Morning news:
China, U.S. agree to limit greenhouse gases
NY Times:
After two Colorado lawmakers who supported strict new gun-control laws were voted out of office in a special recall election last year, the National Rifle Association and its allies celebrated their huge win in the battle over gun laws in state capitols. But that particular victory did not last.
Even as Coloradans elected a Republican senator for the first time in a dozen years and handed Republicans control of one chamber of the state legislature, voters did an abrupt about-face when it came to the recalls. The two pro-gun Republicans elected during the recalls were handily beaten this month by Democratic candidates — one of whom once worked for the gun-control group founded by former Mayor Michael R. Bloomberg of New York City.
Cliff Schecter:
One of the Midterms’ Little-Noticed Big Losers: The NRA
The Washington state background check win was a big [Bidenism] deal. Several others like it prove that people want progressive things.
LA Times:
Strategists on both sides say gun issues played little role in this fall’s campaign, in either Pueblo or Colorado Springs.
Allies of Morse did, however, take particular pleasure in Herpin’s defeat by Democrat Michael Merrifield, who once worked for Bloomberg’s anti-gun group.
As for the former lawmaker, his feeling is less a sense of vindication than an attitude of I-told-you so.
He noted that both Senate districts are heavily Democratic and even the relatively meager turnout for Tuesday’s midterm election far exceeded the 20% of voters who cast ballots in the September 2013 recall vote.
So, there you have it.

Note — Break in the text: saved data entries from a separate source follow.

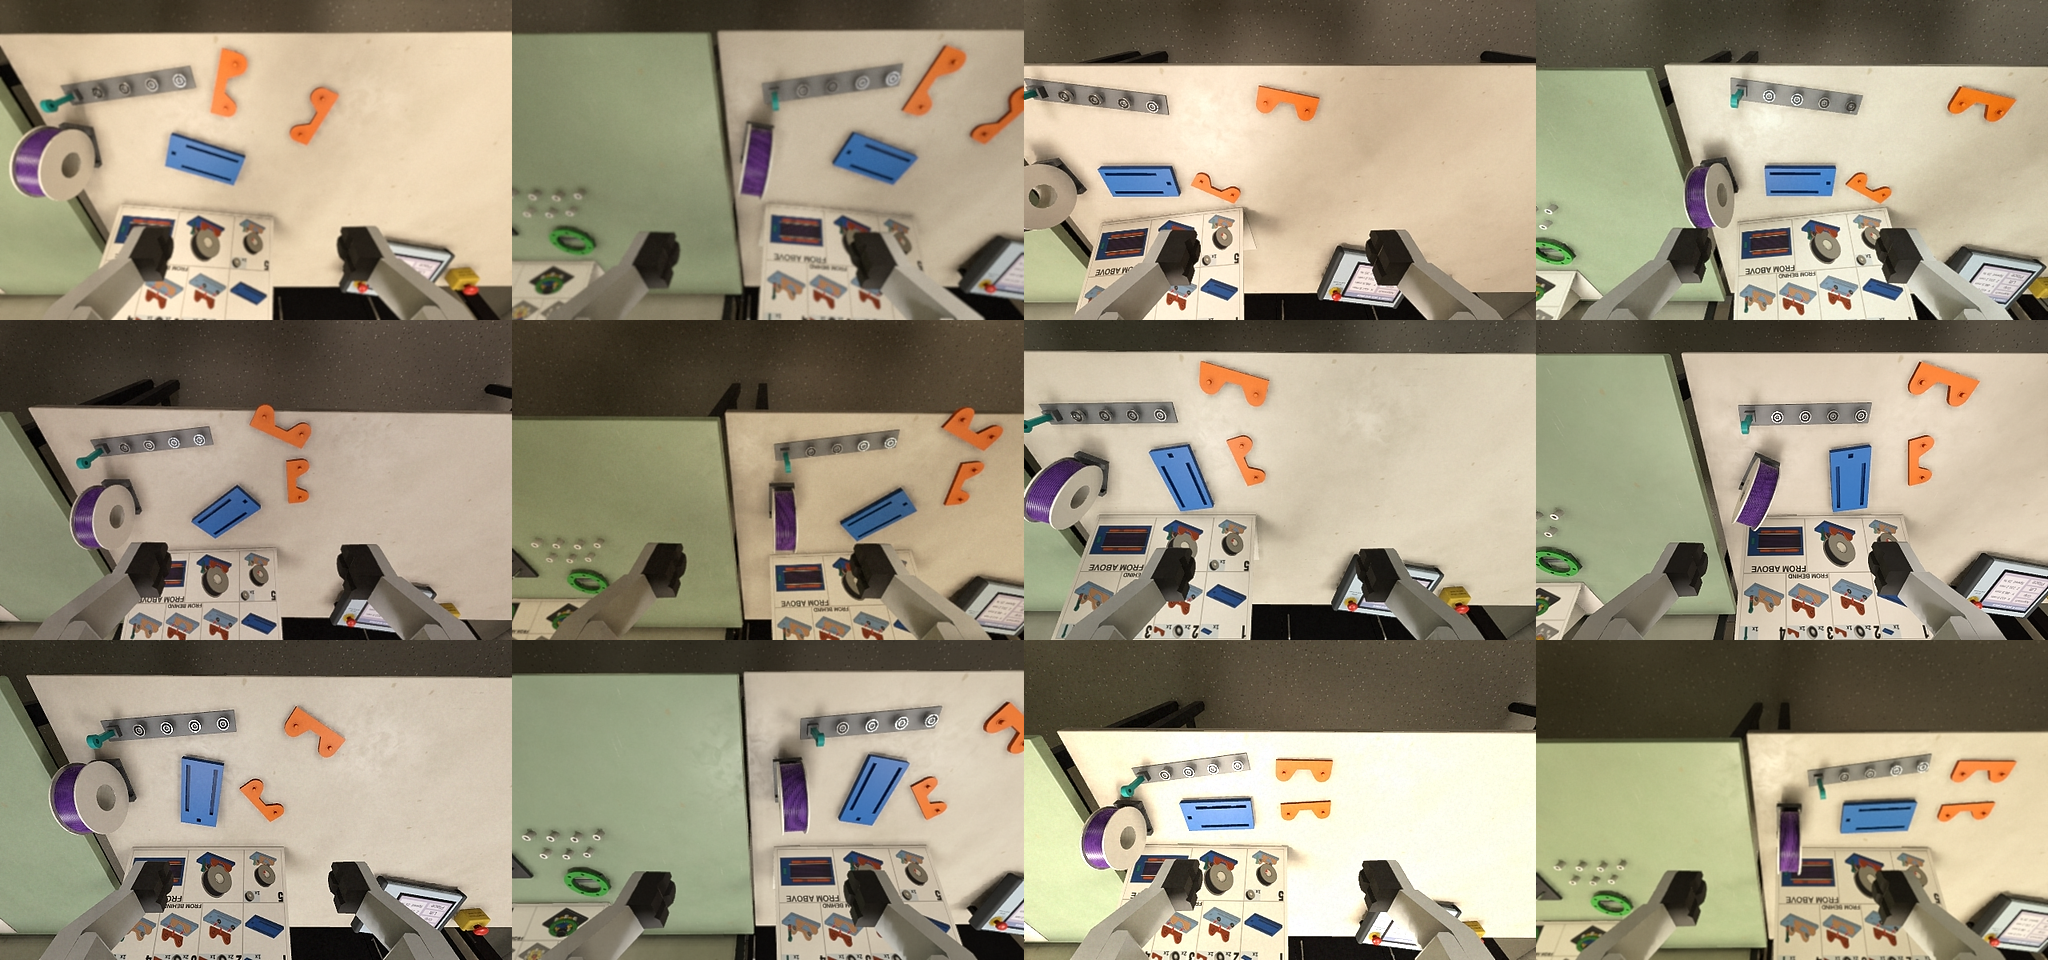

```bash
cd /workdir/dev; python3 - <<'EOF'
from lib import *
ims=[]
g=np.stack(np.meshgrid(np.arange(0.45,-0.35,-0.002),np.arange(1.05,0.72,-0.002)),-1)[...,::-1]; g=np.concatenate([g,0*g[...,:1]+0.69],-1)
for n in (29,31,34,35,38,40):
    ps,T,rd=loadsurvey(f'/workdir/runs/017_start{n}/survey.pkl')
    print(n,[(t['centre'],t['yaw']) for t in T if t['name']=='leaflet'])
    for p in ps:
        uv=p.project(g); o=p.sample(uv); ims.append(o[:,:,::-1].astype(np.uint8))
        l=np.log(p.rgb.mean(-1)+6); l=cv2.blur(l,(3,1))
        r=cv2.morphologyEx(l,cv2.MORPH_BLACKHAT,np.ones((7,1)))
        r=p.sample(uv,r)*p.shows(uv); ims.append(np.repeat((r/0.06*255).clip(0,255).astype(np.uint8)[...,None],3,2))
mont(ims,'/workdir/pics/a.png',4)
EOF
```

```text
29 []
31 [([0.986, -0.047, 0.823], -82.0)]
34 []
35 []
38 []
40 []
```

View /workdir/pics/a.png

Gun issues trump everything, except when they don't. And sometimes they aren't playing the role advocates on either side say they do.
More politics and policy below the fold.
Charlie Cook:
Bad Decisions Came Back to Haunt Democrats in Midterms
Americans reeling from the economy still resent the policy choices that President Obama and congressional Democrats made early on.

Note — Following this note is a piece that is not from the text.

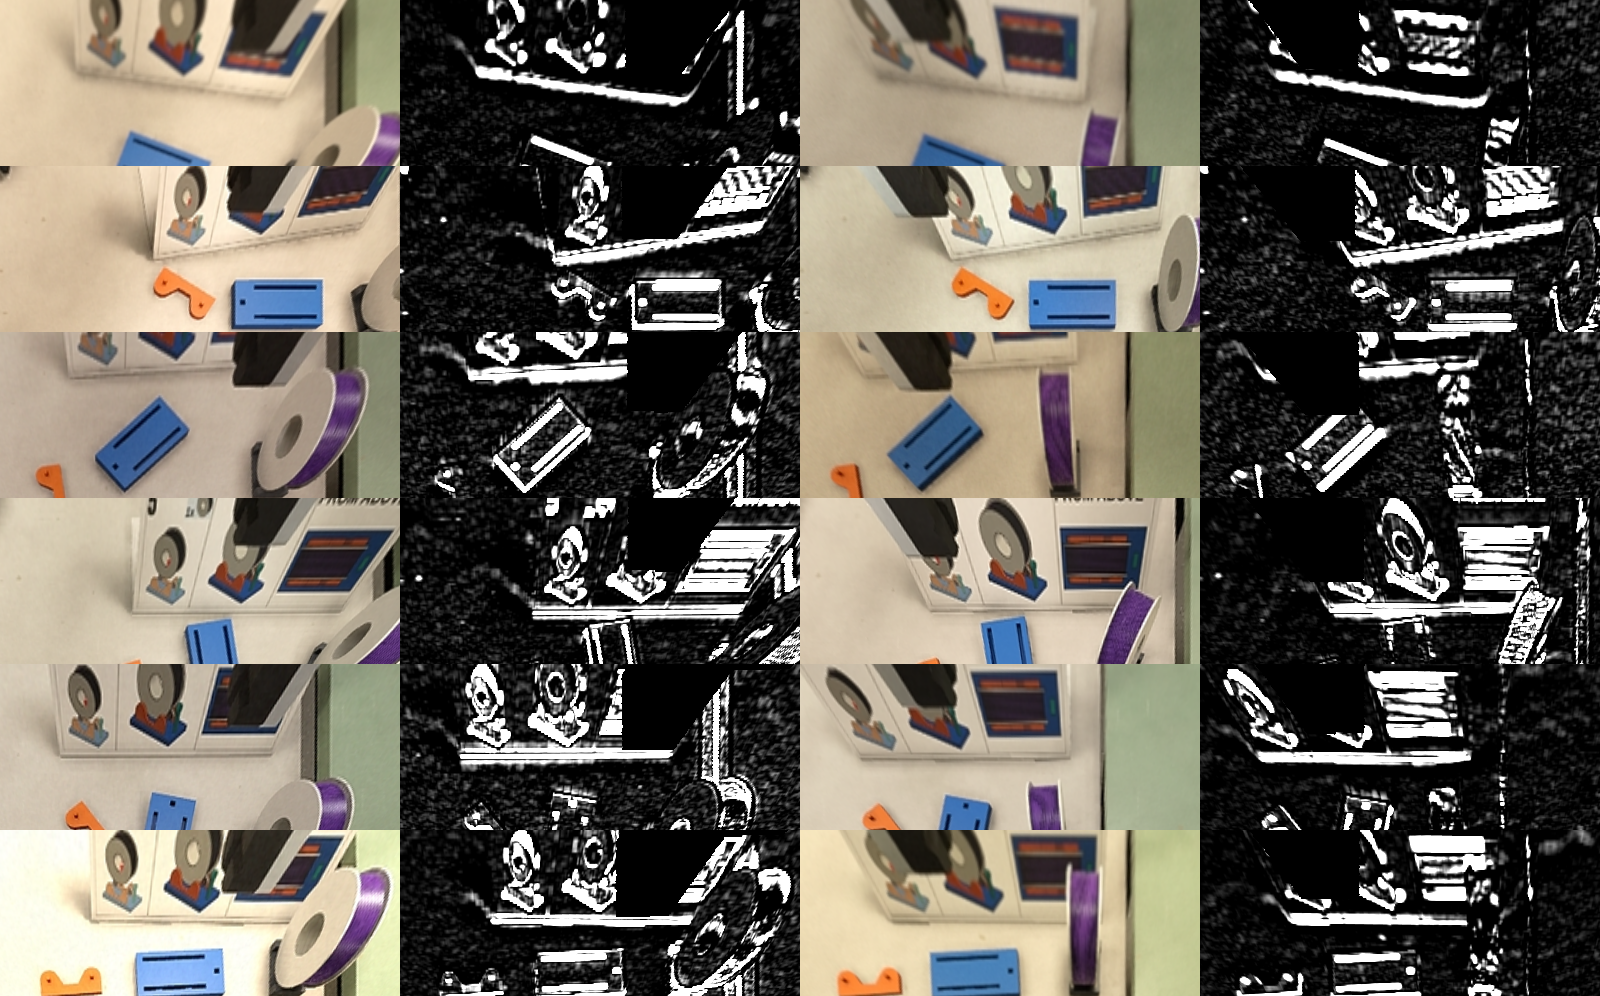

Yes, except that polling says for most Americans one of those policy choices
(Obamacare) didn't drive the election.
Read these next two together. Reihan Salam:
How Republicans Can Get Things Done
What the GOP can learn from Democrats about how to govern.

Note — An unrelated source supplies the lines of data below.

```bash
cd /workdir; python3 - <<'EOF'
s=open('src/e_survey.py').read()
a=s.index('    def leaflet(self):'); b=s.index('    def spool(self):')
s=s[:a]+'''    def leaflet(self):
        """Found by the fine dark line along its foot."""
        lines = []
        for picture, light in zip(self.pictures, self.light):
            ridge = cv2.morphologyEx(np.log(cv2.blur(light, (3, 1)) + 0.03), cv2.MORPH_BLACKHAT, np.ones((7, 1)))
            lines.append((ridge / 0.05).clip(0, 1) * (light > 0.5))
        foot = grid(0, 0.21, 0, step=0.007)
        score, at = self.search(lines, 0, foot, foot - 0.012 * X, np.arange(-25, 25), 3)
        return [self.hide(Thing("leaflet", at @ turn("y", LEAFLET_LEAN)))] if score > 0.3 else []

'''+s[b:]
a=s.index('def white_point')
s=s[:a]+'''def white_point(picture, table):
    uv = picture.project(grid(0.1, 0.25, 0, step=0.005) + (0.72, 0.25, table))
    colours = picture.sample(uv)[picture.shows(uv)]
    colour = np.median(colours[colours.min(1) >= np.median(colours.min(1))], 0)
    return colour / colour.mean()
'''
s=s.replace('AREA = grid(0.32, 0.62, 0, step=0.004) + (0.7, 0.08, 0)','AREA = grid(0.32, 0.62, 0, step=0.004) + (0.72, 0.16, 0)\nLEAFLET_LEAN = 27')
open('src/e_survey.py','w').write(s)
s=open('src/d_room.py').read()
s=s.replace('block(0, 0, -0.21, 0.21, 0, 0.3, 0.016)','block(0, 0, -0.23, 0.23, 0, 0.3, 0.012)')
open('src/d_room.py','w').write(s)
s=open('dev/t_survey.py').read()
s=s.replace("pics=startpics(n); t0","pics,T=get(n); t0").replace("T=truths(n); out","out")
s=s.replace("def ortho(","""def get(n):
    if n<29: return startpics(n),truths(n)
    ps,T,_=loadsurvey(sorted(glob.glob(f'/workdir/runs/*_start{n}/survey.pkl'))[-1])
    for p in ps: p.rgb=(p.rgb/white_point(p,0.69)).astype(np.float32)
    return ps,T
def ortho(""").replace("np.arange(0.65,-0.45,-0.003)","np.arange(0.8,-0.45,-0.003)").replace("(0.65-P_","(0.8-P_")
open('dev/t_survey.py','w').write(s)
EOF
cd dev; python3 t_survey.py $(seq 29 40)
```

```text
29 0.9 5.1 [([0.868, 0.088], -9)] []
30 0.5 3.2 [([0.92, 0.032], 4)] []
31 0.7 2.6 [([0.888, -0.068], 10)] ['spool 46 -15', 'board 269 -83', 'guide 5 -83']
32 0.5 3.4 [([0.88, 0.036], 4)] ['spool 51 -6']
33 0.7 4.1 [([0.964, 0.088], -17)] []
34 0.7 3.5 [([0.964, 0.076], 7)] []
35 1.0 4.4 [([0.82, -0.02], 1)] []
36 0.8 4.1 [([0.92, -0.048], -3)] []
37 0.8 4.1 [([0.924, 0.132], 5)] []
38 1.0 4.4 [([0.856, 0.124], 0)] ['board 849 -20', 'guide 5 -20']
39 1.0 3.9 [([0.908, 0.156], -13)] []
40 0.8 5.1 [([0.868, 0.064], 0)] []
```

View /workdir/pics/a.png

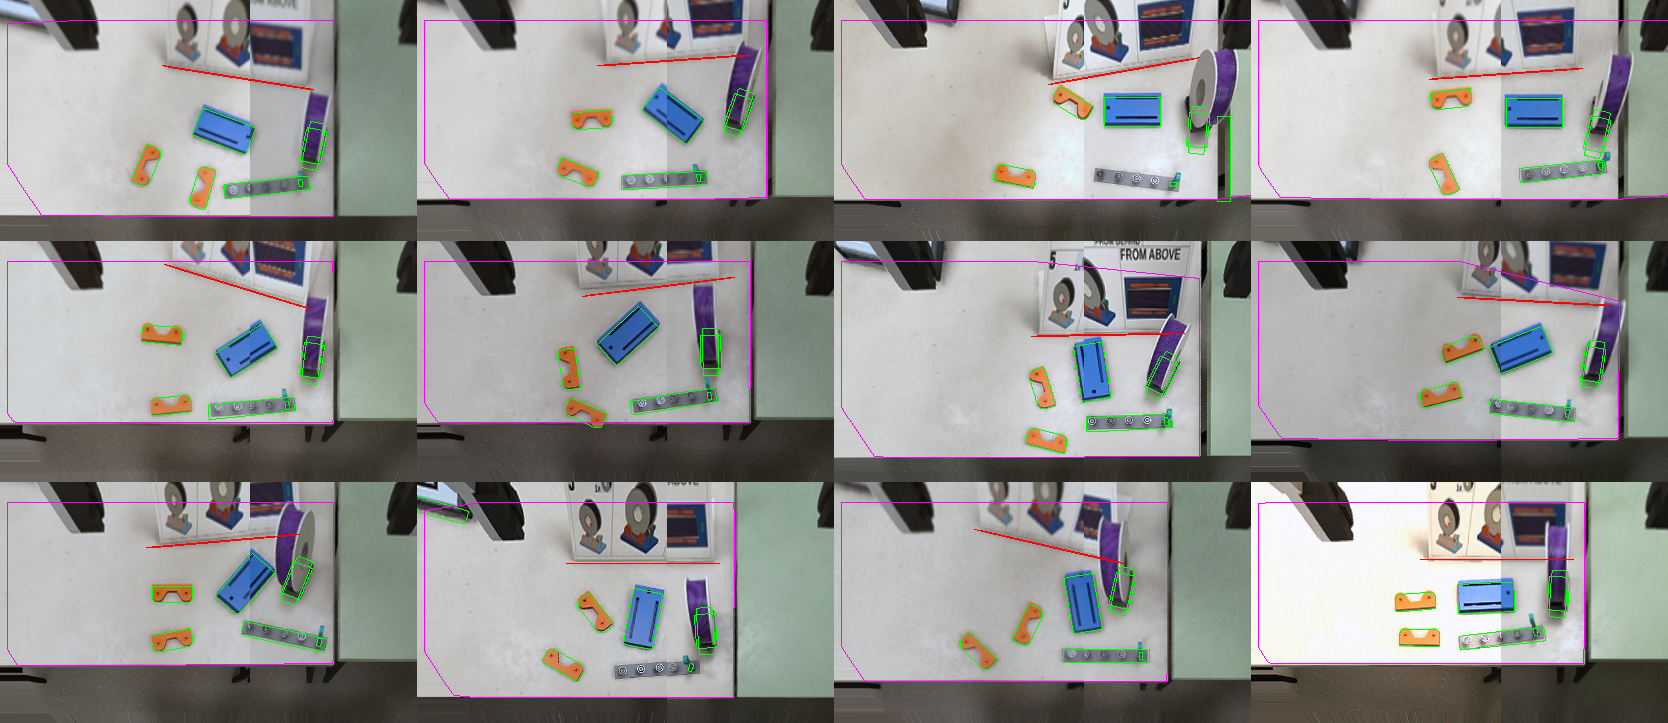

How to accept incremental change.
Ezra Klein:
What Democrats can learn from Republicans
How to focus on down ballot elections.
Michael Cohen:
The announcement Friday that the Supreme Court will once again be looking at the issue of whether Obamacare passes legal muster has created an outpouring of gnashing of teeth among liberals. For good reason. It was only two-and-a-half years ago, after all, when the Court was one vote short of ruling the law unconstitutional. Surely with a second chance at the apple, the Court will use this opportunity to eviscerate the signature achievement of Barack Obama’s presidency. Not so fast.
There’s good reason to believe that Obamacare is safe, but even if the Court were to rule against the government, it creates as many political problems for Republicans as it does for the White House.
WSJ:
In what promises to be a nail-biting event worthy of a Hollywood script, rocket scientists Wednesday will attempt the challenging task of trying to land a probe on the surface of a comet.
After a decadelong trek through the solar system, the European Space Agency’s spacecraft Rosetta made a historic rendezvous with a comet known as 67P/Churyumov-Gerasimenko in August. The craft is now in orbit just 6 miles above the comet’s surface. If all goes well, a small probe called Philae will descend from the mother ship and become the first craft to ever survive a landing on a comet.